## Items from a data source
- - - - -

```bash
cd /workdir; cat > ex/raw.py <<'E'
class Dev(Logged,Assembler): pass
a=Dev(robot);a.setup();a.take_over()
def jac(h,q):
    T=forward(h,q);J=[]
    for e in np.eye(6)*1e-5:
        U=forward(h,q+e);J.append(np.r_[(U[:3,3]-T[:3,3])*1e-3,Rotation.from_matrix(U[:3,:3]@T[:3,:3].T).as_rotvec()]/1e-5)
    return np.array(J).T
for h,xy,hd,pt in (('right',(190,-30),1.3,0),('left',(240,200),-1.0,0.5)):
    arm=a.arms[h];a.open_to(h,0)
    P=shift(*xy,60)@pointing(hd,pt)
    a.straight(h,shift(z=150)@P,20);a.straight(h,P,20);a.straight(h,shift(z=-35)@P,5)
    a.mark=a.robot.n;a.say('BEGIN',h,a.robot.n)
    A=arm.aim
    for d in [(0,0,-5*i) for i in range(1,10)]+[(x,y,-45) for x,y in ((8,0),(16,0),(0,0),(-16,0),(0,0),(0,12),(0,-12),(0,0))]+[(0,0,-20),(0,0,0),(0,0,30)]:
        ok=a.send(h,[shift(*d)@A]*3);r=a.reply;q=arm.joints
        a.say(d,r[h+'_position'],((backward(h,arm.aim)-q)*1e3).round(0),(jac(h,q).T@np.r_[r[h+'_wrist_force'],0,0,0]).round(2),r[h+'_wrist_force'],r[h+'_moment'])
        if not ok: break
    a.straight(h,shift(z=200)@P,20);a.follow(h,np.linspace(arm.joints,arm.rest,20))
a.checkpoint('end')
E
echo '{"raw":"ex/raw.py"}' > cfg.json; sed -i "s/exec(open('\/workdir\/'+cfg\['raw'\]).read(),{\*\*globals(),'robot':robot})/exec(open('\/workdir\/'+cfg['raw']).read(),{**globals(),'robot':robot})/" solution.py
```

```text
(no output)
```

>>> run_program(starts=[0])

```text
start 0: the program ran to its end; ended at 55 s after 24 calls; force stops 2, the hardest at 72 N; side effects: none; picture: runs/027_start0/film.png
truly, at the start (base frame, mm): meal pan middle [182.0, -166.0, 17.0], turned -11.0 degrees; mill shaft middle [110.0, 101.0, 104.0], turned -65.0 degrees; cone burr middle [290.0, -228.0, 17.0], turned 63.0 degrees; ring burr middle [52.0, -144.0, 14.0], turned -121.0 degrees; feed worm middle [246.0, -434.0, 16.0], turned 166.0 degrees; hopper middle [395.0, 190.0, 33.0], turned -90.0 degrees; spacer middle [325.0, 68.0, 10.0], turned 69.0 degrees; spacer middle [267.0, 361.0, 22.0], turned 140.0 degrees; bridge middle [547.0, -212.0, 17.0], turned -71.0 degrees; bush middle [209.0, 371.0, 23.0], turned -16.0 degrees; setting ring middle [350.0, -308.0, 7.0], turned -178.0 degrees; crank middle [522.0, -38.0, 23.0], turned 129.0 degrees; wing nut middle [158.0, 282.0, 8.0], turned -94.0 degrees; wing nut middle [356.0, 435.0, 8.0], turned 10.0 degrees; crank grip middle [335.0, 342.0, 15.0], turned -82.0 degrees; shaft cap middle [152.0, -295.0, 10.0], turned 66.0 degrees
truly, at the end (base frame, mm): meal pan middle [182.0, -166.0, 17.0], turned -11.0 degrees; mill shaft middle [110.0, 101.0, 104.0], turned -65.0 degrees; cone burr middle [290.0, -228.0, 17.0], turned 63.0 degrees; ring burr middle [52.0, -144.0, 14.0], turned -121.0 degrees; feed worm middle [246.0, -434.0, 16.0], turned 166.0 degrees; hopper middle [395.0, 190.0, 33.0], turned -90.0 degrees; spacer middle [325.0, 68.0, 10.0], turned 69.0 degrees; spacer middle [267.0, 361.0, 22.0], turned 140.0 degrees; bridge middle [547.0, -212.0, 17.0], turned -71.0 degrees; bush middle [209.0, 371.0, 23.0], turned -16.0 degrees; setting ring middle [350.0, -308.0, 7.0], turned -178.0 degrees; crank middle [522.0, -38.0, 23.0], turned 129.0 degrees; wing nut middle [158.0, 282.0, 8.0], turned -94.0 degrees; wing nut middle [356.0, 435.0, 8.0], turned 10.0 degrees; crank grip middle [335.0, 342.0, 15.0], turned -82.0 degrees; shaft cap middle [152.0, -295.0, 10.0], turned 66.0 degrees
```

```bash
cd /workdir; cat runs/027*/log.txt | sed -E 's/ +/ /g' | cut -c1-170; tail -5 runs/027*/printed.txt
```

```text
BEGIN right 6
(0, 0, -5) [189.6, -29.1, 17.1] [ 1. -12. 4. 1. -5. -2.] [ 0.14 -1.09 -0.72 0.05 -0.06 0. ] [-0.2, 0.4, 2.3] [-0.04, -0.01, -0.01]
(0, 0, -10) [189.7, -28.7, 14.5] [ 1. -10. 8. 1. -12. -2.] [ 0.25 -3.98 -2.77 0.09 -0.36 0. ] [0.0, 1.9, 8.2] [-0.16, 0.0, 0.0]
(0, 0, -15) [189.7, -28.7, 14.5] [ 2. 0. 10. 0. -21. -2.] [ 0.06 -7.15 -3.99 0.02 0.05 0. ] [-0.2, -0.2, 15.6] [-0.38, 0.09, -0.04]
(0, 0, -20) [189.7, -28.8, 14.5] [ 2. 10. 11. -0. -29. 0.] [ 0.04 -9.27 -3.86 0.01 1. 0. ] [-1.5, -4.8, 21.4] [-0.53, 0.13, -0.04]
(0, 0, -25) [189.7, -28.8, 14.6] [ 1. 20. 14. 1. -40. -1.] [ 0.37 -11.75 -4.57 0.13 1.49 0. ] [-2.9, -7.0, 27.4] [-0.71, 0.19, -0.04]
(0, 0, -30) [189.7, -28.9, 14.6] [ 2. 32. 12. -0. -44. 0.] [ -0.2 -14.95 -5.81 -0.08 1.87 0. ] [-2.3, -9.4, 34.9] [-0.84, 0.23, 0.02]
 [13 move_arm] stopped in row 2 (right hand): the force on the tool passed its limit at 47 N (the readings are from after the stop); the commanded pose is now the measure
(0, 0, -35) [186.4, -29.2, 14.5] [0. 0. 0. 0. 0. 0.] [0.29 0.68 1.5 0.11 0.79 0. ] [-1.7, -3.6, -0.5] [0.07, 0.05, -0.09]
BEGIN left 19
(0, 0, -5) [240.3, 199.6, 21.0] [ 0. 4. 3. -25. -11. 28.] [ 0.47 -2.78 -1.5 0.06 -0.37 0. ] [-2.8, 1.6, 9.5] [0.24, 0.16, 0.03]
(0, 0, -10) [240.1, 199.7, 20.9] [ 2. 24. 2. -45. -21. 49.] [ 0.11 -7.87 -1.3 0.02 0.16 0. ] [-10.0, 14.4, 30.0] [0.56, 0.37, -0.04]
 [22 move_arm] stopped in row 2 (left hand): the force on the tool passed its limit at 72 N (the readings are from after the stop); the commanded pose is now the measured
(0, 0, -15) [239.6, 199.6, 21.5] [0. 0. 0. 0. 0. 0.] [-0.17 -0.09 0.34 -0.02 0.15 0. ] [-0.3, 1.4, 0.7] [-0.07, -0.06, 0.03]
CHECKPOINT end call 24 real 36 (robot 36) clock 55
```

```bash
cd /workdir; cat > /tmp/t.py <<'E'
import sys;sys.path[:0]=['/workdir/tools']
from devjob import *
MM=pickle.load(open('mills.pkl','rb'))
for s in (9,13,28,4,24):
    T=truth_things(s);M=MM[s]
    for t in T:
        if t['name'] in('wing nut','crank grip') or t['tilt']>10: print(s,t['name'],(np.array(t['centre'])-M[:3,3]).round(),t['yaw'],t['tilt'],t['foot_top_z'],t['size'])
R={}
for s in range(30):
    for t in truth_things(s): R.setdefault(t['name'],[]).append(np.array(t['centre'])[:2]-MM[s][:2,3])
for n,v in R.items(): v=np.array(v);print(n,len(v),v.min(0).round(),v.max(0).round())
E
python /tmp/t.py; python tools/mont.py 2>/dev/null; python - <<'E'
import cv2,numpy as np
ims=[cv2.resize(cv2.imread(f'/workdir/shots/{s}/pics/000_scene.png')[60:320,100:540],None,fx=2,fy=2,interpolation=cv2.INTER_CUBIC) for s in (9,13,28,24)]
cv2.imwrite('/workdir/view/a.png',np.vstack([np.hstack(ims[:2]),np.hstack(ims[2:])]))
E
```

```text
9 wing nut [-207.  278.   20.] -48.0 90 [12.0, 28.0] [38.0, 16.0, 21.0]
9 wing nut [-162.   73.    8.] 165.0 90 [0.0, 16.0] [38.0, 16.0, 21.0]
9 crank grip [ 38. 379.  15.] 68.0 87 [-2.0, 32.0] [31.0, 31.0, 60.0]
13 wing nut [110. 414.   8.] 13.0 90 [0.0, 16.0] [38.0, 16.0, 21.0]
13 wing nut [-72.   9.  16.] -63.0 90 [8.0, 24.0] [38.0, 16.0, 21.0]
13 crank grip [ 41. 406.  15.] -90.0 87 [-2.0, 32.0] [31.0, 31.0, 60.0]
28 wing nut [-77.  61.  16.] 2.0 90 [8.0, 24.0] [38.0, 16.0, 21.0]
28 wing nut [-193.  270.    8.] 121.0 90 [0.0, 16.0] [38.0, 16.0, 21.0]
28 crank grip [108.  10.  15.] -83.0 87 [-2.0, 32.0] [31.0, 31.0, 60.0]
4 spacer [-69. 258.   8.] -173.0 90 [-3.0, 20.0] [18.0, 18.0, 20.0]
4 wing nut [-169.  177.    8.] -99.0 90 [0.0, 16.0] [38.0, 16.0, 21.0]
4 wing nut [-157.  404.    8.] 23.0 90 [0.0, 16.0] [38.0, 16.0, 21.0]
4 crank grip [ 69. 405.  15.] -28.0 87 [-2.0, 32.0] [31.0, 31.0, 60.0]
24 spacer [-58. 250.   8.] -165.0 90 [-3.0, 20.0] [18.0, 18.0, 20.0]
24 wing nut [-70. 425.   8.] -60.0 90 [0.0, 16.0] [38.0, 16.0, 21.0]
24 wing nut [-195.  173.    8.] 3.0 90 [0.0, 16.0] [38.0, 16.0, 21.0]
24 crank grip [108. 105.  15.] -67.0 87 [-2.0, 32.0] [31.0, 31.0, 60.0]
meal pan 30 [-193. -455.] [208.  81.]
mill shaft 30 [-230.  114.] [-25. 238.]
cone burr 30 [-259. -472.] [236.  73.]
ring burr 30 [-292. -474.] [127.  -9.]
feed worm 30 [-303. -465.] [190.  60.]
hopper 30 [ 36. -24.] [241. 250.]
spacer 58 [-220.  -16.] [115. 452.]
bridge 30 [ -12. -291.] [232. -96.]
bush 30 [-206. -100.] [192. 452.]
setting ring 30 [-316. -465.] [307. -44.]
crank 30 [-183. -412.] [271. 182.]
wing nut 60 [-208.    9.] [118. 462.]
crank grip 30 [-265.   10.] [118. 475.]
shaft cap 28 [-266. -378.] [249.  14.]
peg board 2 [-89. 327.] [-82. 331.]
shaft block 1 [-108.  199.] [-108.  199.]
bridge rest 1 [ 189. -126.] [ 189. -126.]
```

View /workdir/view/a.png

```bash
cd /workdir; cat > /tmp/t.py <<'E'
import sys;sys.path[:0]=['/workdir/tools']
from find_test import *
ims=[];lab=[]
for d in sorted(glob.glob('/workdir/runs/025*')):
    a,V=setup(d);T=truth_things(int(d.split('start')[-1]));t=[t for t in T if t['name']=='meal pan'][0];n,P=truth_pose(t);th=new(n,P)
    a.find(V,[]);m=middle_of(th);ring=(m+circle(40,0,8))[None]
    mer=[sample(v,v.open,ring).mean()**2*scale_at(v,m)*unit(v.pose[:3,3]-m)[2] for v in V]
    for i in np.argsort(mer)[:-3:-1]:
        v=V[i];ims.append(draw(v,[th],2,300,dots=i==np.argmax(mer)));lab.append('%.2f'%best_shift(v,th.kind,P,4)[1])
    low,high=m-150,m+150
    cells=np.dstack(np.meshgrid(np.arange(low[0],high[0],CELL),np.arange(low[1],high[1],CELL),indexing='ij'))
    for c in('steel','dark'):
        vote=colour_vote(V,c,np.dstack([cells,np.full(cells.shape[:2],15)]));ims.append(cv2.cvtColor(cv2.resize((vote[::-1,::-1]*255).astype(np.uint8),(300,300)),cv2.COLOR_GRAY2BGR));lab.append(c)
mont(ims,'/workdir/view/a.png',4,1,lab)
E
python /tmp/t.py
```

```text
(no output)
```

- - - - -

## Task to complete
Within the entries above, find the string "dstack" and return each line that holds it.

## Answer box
    cells=np.dstack(np.meshgrid(np.arange(low[0],high[0],CELL),np.arange(low[1],high[1],CELL),indexing='ij'))
        vote=colour_vote(V,c,np.dstack([cells,np.full(cells.shape[:2],15)]));ims.append(cv2.cvtColor(cv2.resize((vote[::-1,::-1]*255).astype(np.uint8),(300,300)),cv2.COLOR_GRAY2BGR));lab.append(c)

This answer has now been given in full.